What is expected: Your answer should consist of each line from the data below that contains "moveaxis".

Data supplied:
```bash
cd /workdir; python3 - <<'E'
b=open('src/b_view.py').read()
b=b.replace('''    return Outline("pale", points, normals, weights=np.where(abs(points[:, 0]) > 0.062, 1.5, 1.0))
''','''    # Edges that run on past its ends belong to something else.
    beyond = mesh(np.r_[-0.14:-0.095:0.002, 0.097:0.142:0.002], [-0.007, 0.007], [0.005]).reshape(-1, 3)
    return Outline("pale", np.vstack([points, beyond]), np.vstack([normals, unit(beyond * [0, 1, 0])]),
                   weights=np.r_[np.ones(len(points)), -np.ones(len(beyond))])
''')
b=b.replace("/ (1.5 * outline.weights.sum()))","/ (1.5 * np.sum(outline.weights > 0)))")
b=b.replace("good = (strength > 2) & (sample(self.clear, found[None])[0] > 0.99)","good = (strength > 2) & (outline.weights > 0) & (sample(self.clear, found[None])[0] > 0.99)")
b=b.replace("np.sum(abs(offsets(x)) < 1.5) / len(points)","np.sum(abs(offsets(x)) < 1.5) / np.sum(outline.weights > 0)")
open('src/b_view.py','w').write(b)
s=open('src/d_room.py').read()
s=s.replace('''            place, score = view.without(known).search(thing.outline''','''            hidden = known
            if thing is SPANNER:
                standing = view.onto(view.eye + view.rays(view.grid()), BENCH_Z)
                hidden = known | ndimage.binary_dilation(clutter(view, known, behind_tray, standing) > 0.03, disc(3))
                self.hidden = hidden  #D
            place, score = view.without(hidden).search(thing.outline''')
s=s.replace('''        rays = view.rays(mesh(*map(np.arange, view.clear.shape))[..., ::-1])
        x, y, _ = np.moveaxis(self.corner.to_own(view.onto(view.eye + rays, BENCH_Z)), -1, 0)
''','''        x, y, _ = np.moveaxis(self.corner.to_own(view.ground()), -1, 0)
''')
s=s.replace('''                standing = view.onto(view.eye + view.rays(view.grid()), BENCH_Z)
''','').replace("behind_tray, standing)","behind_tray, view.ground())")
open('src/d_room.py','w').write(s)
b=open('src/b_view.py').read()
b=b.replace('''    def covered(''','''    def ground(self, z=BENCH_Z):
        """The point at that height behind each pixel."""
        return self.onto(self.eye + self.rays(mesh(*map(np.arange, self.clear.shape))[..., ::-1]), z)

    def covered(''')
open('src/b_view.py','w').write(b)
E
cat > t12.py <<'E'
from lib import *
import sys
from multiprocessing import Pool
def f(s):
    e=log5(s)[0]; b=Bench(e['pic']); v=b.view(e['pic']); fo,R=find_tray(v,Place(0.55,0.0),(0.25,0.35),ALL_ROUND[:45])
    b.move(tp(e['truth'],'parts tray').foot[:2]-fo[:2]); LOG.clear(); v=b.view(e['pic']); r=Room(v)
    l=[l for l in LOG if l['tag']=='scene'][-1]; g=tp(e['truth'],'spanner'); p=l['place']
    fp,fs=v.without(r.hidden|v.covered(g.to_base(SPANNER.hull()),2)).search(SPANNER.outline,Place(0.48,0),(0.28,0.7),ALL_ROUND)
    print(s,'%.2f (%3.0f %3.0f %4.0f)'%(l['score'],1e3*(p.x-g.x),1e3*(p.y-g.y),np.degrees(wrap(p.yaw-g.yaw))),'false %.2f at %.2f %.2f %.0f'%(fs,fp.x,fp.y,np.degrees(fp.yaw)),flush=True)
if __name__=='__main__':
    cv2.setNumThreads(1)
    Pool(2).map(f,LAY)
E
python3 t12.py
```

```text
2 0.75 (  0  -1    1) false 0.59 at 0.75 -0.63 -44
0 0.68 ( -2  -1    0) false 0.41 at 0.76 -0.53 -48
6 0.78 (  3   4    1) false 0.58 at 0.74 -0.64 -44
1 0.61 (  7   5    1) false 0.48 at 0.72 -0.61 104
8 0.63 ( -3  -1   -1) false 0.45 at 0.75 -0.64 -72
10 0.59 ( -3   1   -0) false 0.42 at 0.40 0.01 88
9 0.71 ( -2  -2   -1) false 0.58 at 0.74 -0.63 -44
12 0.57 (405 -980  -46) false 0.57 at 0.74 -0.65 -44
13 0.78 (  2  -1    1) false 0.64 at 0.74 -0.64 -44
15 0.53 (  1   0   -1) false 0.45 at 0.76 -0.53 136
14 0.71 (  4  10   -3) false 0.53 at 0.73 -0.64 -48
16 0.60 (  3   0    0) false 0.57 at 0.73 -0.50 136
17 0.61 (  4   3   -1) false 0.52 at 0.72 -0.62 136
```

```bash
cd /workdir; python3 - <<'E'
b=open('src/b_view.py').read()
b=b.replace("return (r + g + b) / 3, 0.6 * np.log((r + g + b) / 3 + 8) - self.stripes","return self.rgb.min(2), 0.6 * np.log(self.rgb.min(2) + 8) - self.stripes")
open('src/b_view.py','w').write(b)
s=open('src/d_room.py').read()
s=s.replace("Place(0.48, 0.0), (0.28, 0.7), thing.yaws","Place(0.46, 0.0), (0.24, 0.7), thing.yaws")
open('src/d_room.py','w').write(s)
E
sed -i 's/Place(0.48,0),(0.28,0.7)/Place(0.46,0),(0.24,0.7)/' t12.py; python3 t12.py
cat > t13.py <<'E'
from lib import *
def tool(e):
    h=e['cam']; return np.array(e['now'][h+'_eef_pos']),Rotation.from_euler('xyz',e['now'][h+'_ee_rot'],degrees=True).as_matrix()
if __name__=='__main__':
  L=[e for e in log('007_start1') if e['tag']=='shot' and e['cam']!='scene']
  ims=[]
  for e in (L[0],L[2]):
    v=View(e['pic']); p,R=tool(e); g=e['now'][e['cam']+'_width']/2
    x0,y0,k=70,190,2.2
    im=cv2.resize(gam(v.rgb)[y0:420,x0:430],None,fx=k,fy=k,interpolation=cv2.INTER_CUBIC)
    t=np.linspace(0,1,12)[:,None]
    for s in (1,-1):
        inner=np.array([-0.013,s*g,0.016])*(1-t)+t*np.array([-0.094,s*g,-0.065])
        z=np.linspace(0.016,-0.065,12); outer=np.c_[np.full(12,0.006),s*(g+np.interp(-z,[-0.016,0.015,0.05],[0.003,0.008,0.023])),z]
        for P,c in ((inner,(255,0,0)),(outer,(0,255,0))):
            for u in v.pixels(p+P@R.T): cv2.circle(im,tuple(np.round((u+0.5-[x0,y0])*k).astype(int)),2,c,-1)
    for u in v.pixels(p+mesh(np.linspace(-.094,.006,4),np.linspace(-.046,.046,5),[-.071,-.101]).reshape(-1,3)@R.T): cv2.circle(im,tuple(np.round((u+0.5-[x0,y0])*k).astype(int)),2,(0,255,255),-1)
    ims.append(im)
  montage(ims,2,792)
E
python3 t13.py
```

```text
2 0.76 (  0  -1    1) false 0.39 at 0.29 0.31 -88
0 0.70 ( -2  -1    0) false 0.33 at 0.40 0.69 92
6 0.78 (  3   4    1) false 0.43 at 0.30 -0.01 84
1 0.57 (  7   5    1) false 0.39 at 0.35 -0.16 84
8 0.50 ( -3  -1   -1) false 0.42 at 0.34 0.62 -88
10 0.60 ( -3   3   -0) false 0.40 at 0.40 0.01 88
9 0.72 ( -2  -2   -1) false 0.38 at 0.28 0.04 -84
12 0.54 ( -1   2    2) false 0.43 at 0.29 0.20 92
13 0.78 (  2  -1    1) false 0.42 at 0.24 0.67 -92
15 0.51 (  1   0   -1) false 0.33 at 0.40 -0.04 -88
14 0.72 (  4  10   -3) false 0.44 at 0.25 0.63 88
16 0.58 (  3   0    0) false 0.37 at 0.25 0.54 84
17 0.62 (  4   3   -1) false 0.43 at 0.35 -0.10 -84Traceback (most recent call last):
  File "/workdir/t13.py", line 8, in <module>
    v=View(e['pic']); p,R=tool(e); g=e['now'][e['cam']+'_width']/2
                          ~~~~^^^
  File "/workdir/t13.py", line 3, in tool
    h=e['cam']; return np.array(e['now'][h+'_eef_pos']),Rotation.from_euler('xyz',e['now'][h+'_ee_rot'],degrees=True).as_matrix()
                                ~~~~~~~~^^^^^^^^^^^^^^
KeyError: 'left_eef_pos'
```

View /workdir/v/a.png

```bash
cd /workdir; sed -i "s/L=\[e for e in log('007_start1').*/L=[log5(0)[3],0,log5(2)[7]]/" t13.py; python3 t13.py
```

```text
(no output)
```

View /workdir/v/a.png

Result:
        x, y, _ = np.moveaxis(self.corner.to_own(view.onto(view.eye + rays, BENCH_Z)), -1, 0)
''','''        x, y, _ = np.moveaxis(self.corner.to_own(view.ground()), -1, 0)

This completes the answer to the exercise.